The U.S. dollar briefly rose to the lower 145 yen range in Tokyo on Monday, surpassing the 145 yen line for the first time since Japan intervened in the currency market in late September. Strong inflationary data in the United States fueled speculation of aggressive interest rate hikes in the world’s largest economy.

Friday, the dollar was worth 145.02-04 yen, compared to 144.70-80 yen in NY and 144.32-33 yen in Tokyo.

Late Friday afternoon, the euro was at 0.9811-9812 and 142.28-32 yen against $0.9795-9805 and 141.92-142.02 yen in N.Y. and $0.9832-9834 and 141.89-93 yen in Tokyo.

Earlier in the day, the dollar surged to 145.40 yen after U.S. economic data late last week indicated that personal expenditure in the United States increased 0.4 percent in August from the previous month, up from a 0.2 percent decline in July.

The Fed will continue to boost interest rates to contain growing inflation. It will expand the interest rate disparity between the United States and Japan. The Bank of Japan expects to maintain its ultra-easy monetary policy.

The U.S. dollar touched a new 24-year high of 145.90 yen.

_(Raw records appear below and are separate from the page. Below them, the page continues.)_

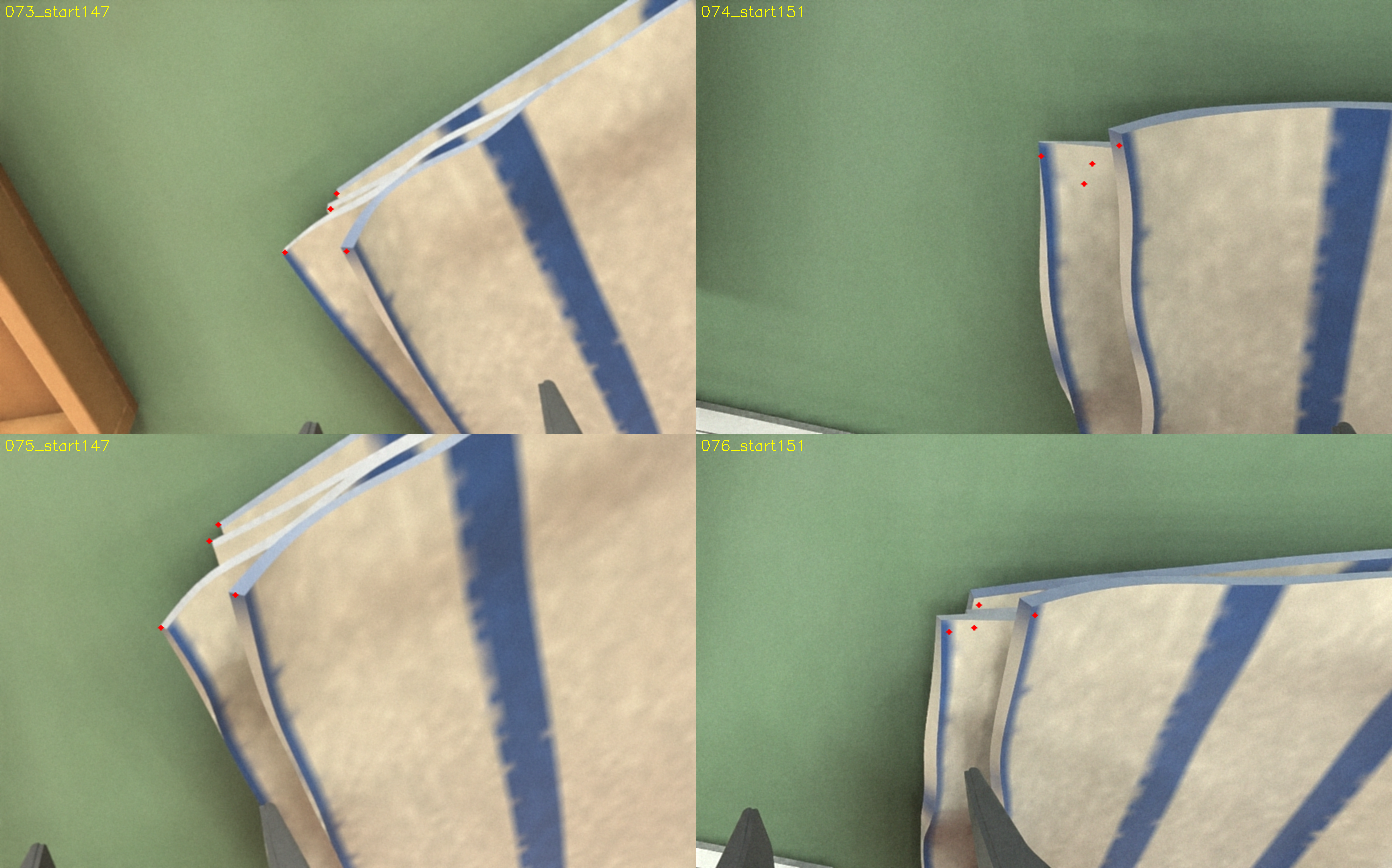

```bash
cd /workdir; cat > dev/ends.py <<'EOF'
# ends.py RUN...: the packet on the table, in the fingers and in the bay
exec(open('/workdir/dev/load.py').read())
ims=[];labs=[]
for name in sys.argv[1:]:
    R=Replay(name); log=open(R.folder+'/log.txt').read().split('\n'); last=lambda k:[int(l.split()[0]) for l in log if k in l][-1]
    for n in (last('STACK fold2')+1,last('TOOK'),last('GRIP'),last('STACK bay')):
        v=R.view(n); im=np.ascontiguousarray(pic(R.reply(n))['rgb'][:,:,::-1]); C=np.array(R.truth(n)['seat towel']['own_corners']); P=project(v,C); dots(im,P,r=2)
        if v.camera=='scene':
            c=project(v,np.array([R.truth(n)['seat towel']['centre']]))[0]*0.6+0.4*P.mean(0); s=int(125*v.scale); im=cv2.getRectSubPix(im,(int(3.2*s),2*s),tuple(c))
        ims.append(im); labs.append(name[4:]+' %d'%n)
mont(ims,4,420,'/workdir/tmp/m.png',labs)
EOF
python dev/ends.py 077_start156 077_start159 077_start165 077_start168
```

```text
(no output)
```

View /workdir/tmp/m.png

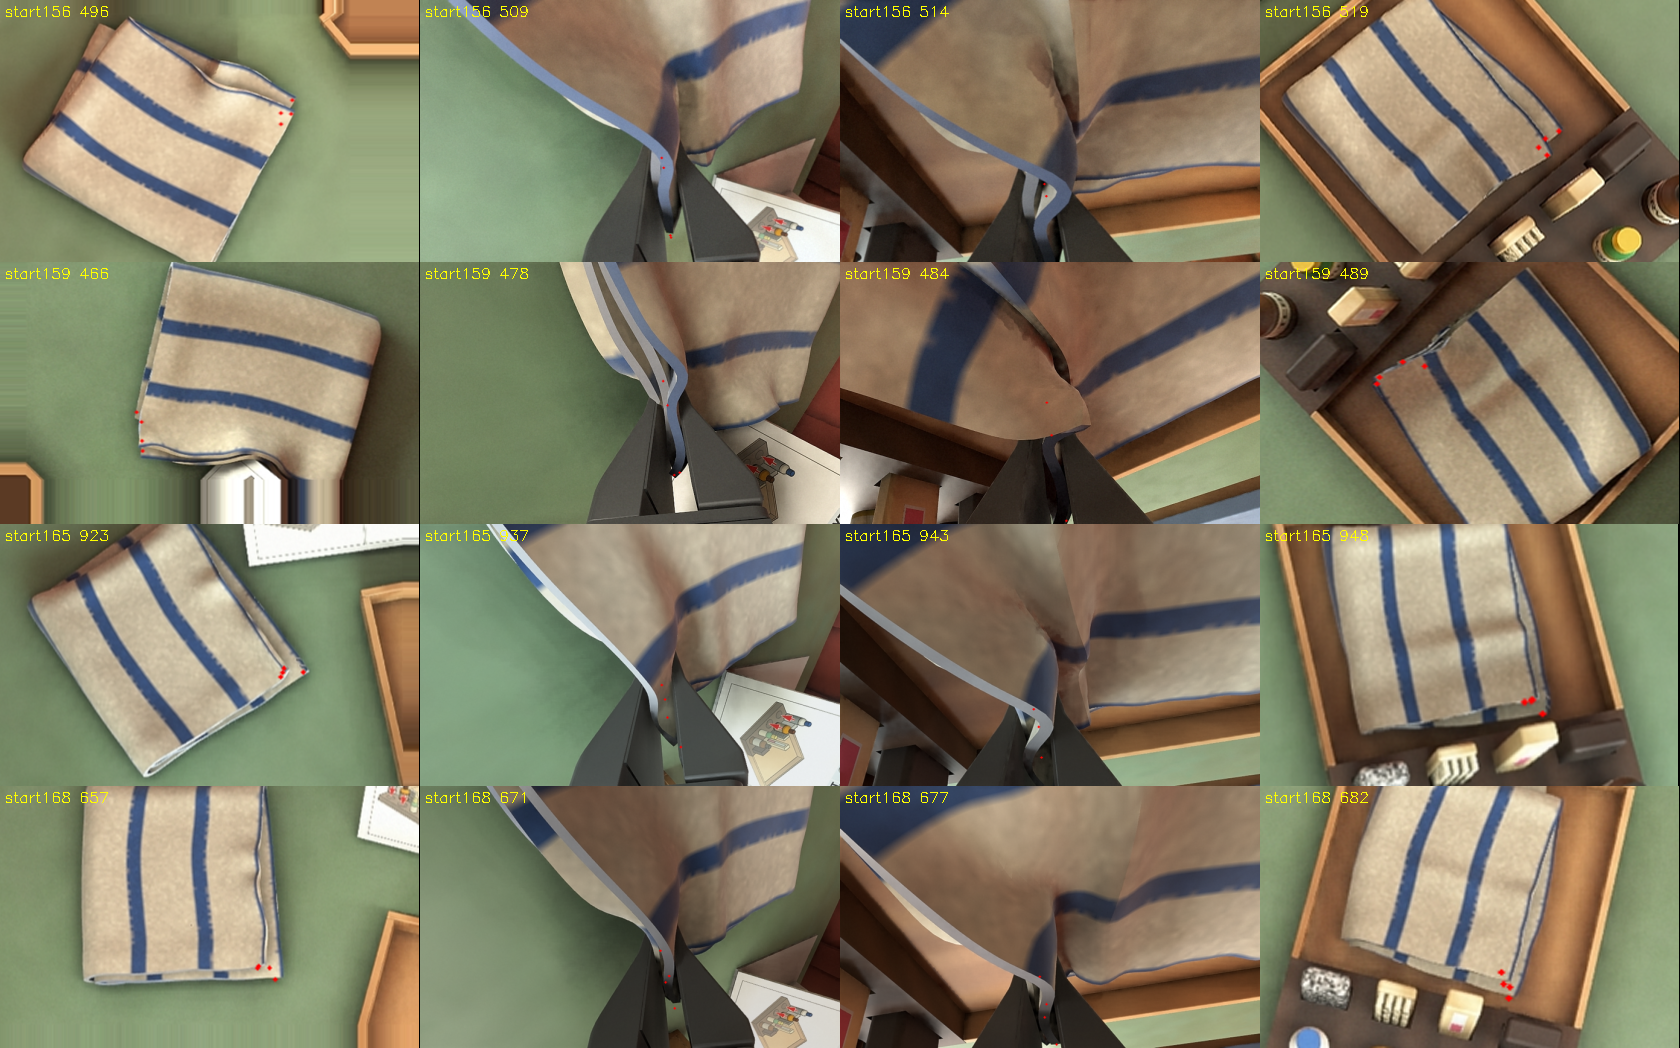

Japan spent 2.84T yen ($19B) in its first yen-buying, dollar-selling intervention since 1998.

Meanwhile, after buybacks recovered early losses, Japanese stocks finished higher after the Bank of Japan’s Tankan business survey’s weaker-than-expected results.

The 225-issue Nikkei Stock Average closed at 26,225.79, up 278.528 points, or 1.07 percent, from Friday. The Topix index finished 11.64 points, or 0.63 percent, higher at 1,847.58.

The yield on the benchmark 10-year Japanese government bond fell 0.005 percentage points from Friday’s closing to 0.240 percent, following the trend of very long-term bonds.